Contrariando al estereotipo, el cirujano presentaba un aspecto simple e informal. Un hombretón fornido de barba crecida con la cabeza coronada por un cabello abundante y desmelenado donde sobresalían unos ojos que resaltaban el brillo inteligente de una mirada atenta y escrutadora. Las manos armonizaban con el cuerpo, que de tan enormes resultaba imposible asociarlas con incisiones microscópicas. Pero por encima de ello, en expresión y movimientos, trasuntaba una seguridad que no dejaba lugar a incertidumbres y yo no las quería tener. Nada me inquietaba más que suponer un momento de vacilación de aquellos dedos gigantescos sobre mi pecho expuesto. Hay profesiones en que la duda se paga caro y en la del cirujano el precio lo paga el paciente. Pero existía un detalle que no siempre advertimos y es la percepción que el otro tiene de sí mismo y nos la transmite de algún modo. La seguridad de aquel hombre no era impostada sino la consecuencia de lo conquistado a base de perseverancia y conocimiento. Me impuso la certeza que detrás de su sincera humildad se tenía por bueno, como yo lo tendría por tal días después. Y eso era suficiente.

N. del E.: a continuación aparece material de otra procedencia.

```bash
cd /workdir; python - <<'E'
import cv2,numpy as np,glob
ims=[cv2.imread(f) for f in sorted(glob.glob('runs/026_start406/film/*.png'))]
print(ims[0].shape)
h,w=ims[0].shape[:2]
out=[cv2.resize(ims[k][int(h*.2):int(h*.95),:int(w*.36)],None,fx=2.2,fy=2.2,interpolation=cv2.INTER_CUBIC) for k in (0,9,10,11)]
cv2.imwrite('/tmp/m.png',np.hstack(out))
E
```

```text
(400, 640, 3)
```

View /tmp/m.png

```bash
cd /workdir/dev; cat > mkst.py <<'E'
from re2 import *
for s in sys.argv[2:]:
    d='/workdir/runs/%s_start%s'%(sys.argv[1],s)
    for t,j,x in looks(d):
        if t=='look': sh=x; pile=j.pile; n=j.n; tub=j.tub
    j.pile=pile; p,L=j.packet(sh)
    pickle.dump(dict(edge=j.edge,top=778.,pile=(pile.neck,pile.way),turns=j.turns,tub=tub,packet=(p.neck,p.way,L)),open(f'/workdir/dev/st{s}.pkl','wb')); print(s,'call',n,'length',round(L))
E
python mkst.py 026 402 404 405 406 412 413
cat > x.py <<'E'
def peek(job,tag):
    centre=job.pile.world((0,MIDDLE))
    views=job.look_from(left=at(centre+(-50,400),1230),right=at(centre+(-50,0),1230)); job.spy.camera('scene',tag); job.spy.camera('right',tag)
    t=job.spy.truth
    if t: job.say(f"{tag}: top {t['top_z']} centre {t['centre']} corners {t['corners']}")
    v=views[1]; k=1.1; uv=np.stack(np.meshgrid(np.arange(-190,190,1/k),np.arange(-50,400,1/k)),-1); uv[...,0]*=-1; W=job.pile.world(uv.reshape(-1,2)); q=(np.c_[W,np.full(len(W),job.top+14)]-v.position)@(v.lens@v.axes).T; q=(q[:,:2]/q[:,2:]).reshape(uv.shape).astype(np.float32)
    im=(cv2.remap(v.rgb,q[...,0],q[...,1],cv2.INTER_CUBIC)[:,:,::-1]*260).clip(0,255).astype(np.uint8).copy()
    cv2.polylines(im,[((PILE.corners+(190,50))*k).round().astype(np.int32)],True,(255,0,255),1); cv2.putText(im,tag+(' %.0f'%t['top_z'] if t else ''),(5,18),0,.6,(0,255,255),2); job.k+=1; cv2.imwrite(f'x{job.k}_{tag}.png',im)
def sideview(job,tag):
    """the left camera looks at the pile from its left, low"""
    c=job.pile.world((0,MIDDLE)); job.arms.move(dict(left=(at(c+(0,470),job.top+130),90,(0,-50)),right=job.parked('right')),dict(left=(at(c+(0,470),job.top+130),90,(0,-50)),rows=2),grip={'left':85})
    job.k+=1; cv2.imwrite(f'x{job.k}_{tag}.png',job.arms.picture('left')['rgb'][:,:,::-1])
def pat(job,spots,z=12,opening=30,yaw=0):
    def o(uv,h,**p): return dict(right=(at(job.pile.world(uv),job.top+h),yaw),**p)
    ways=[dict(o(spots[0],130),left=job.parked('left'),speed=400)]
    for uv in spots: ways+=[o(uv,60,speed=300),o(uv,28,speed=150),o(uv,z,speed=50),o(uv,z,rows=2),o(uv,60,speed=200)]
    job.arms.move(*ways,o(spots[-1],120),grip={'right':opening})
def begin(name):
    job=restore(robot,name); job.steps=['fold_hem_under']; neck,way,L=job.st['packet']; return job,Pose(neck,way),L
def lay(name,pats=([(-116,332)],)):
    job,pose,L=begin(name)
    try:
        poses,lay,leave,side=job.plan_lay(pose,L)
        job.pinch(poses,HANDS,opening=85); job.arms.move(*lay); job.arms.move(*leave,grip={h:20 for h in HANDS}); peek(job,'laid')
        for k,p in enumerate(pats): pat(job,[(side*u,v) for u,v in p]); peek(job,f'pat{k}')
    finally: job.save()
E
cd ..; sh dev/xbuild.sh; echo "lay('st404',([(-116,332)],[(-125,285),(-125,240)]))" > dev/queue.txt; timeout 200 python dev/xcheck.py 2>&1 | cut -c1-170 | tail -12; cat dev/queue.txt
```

Luego que mi vista sorteó a duras penas la figura del cirujano, hubo tiempo de observar -y disfrutar- un consultorio como nunca había visto antes. Es cierto que hay adjetivos incompatibles con determinados lugares, pero la belleza está siempre presente y se nos ofrece a cambio de que le demos un poco de atención y sensibilidad.
El espacio era de un sobrio refinamiento, donde cada detalle había sido calculado con un buen gusto discreto que era el común denominador de aquella sala donde armonizaban muebles de maderas nobles con unos guardapolvos inmaculados y antiguos que pendían de un perchero propio de una película de los años sesenta. Pero nada me sorprendió tanto como una réplica del “Retrato de Adele Bloch-Bauer I”, “La dama de oro” (2) de Gustav Klimt que presidía la camilla del consultorio y frente a la cual quedé imantado por la admiración
De aquel éxtasis me arrancó el cirujano para advertirme que, previo a la cirugía, debía someterme al vía crucis de los estudios preliminares, sin concederme la posibilidad de evitar ninguna de sus estaciones y que el trámite llevaría, al menos, un mes.
Le dije, entonces, que contaba con treinta días para preparar cuerpo y mente. La respuesta pareció extrañarlo. Sugirió que lo tomara con calma pues, no solamente él, sino un equipo de profesionales estarían involucrados en el caso y que no me comprometiera más allá de lo lógico porque podía resultar contraproducente para mi salud emocional.
Cierto es que el médico conoce sobre la enfermedad que trata; pero el paciente también, solo que desde una perspectiva diferente. Aún con anestesias y técnicas adecuadas, nadie podía evitar que mi cuerpo recibiera una agresión brutal para curarlo de sus males.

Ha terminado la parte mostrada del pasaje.